In 1203, while in France, Dominic, a man of great personal prayer and study, met the Albigensians who believed that spirit not matter was good. To counter this heresy Dominic was inspired to found an order of itinerant preachers. His followers, thoroughly educated and prepared to debate the truth, promoted the dignity and worth of all created things.
In 1206 Dominic founded a community of women in Prouille, France, to provide a place for women who had responded to his message. From these simple beginnings Dominican women and men are to be found in almost every country of the world. They find hope and joy as members of a wide Dominican family of Friars, Brothers, Contemplative Nuns, Sisters and Laity.
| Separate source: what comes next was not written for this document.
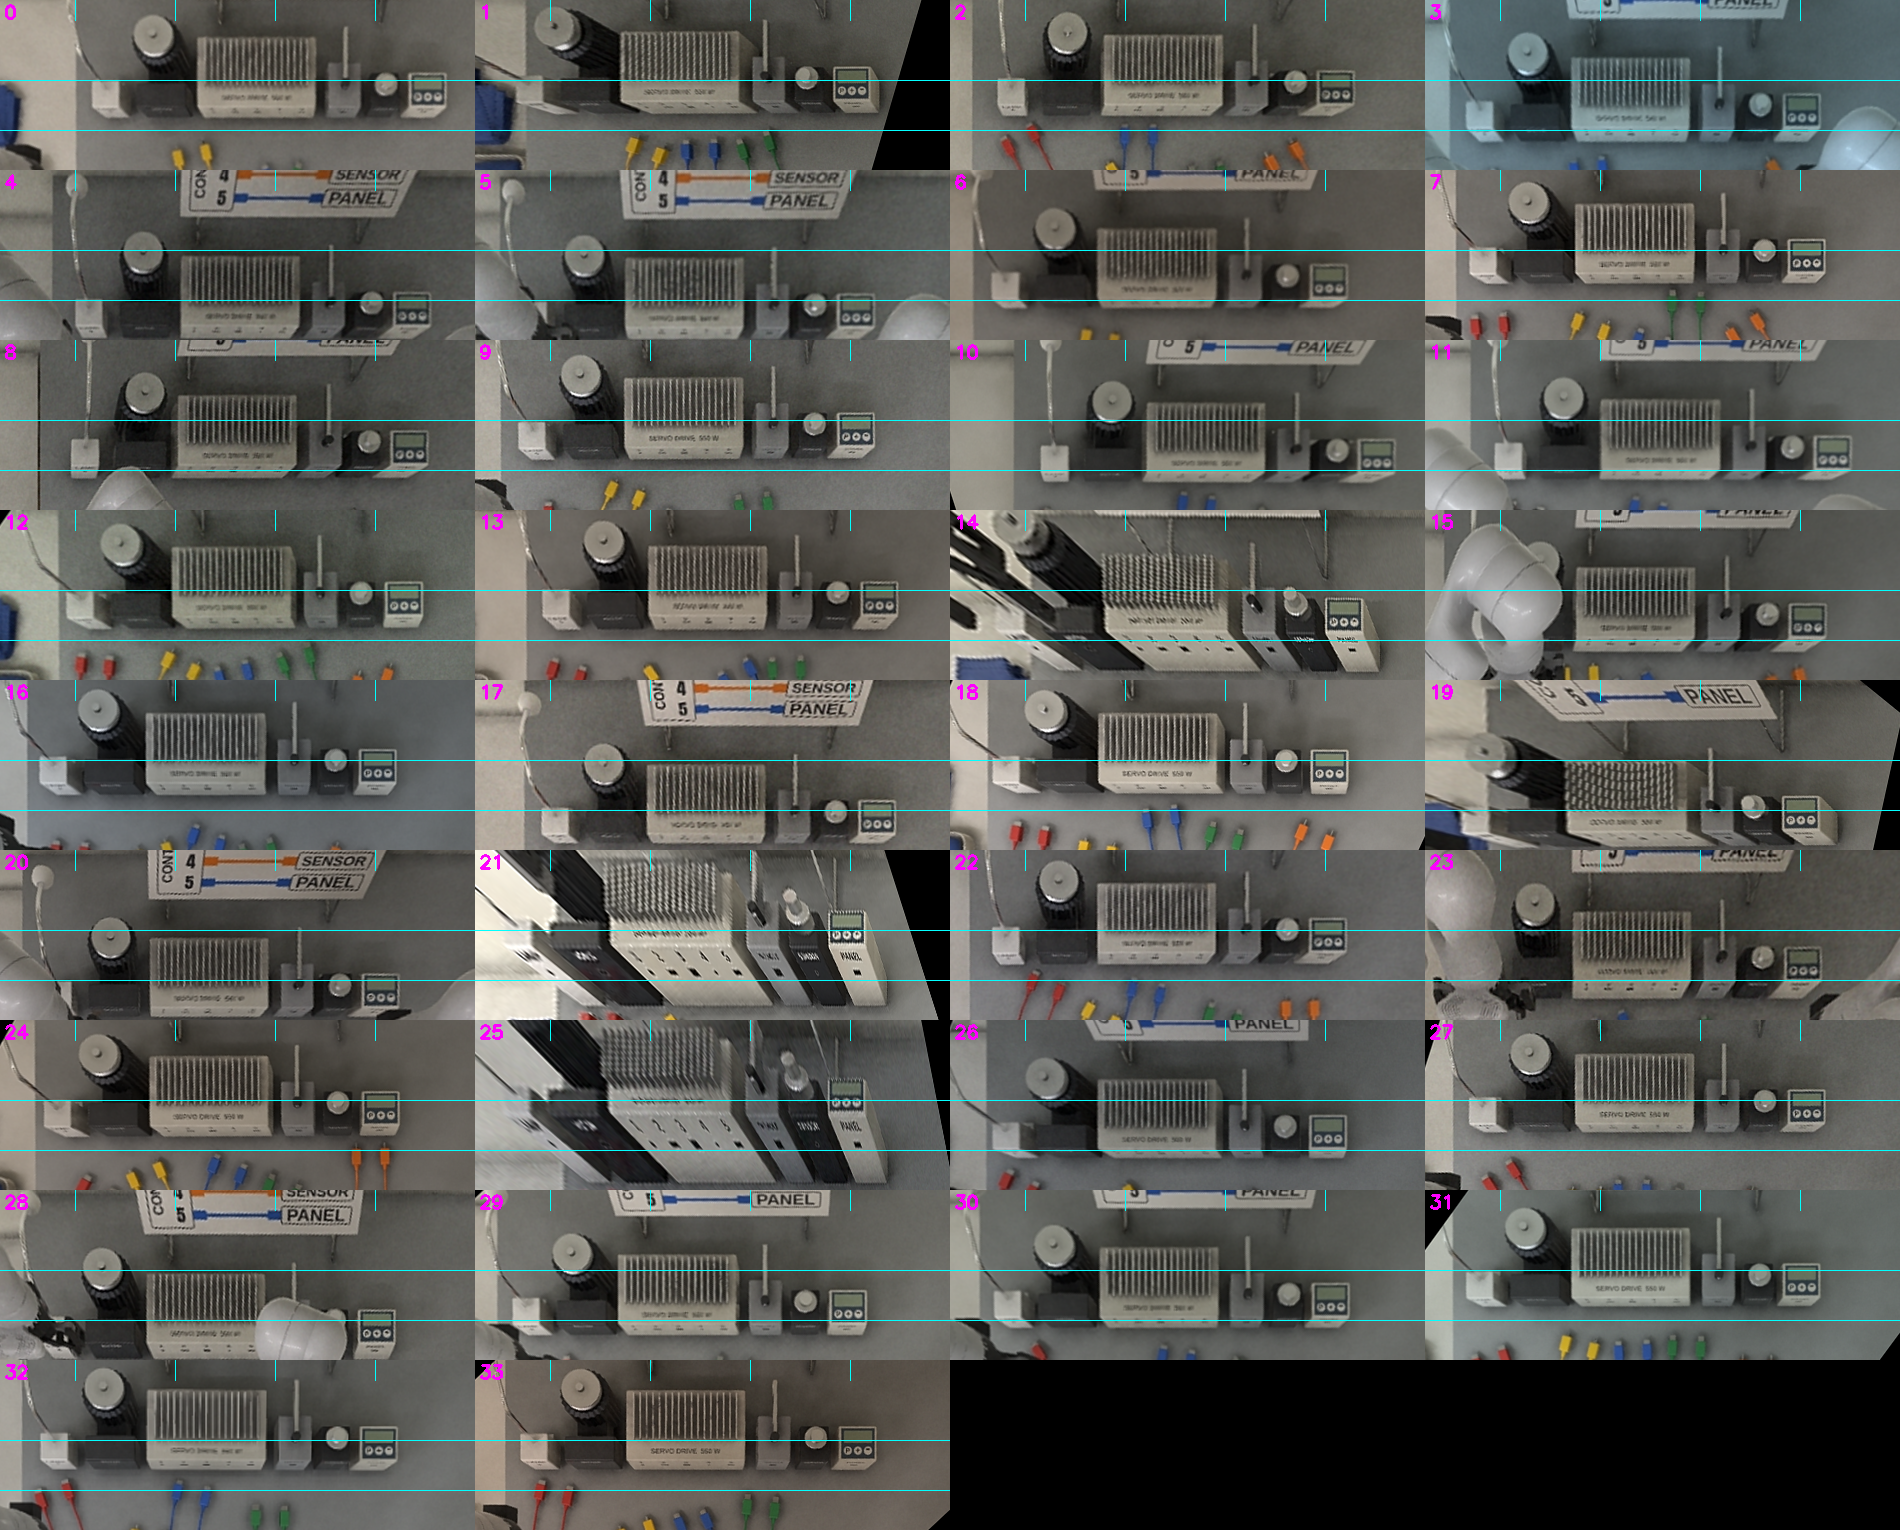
In 1869 Bishop Moran was appointed to the Dunedin Diocese in New Zealand. Ten Dominican Sisters from Sion Hill, Dublin, arrived with him in that city in 1871. Four days later they opened a high school. The Foundress, Mother Gabriel Gill, challenged both her Sisters and herself with the mantra “Are you prepared to do for God what the miners do for gold?”
By 1929 there were 120 Sisters in Otago and Southland serving a number of Schools and Colleges. Five years later there were two Auckland foundations in Helensville and Northcote. In 1944 a specialised school for the Deaf was opened first in Wellington and then in Feilding. Later again came St Dominic’s Church and Primary School at Blockhouse Bay and St Dominic’s College at Henderson.
As part of an Order founded 800 years ago the New Zealand Dominicans have cherished several mottos which express various aspects of their charism. The main motto is Veritas meaning Truth.
Our object is …to Praise, to Bless and to Preach the God who loves us all. This mission is enabled by another motto… to contemplate and then share with others the fruits of this contemplation.
Today as Dominican women we are continuing to respond to the call of the Gospel, discovering new ways of being involved in the world in the third millennium.
We treasure the Dominican life we have been given,
which we have expressed in different ways through the years,
and which calls us again today.
Living true to this calling will be the legacy we leave.
We walk in hope, we walk in truth, we walk together.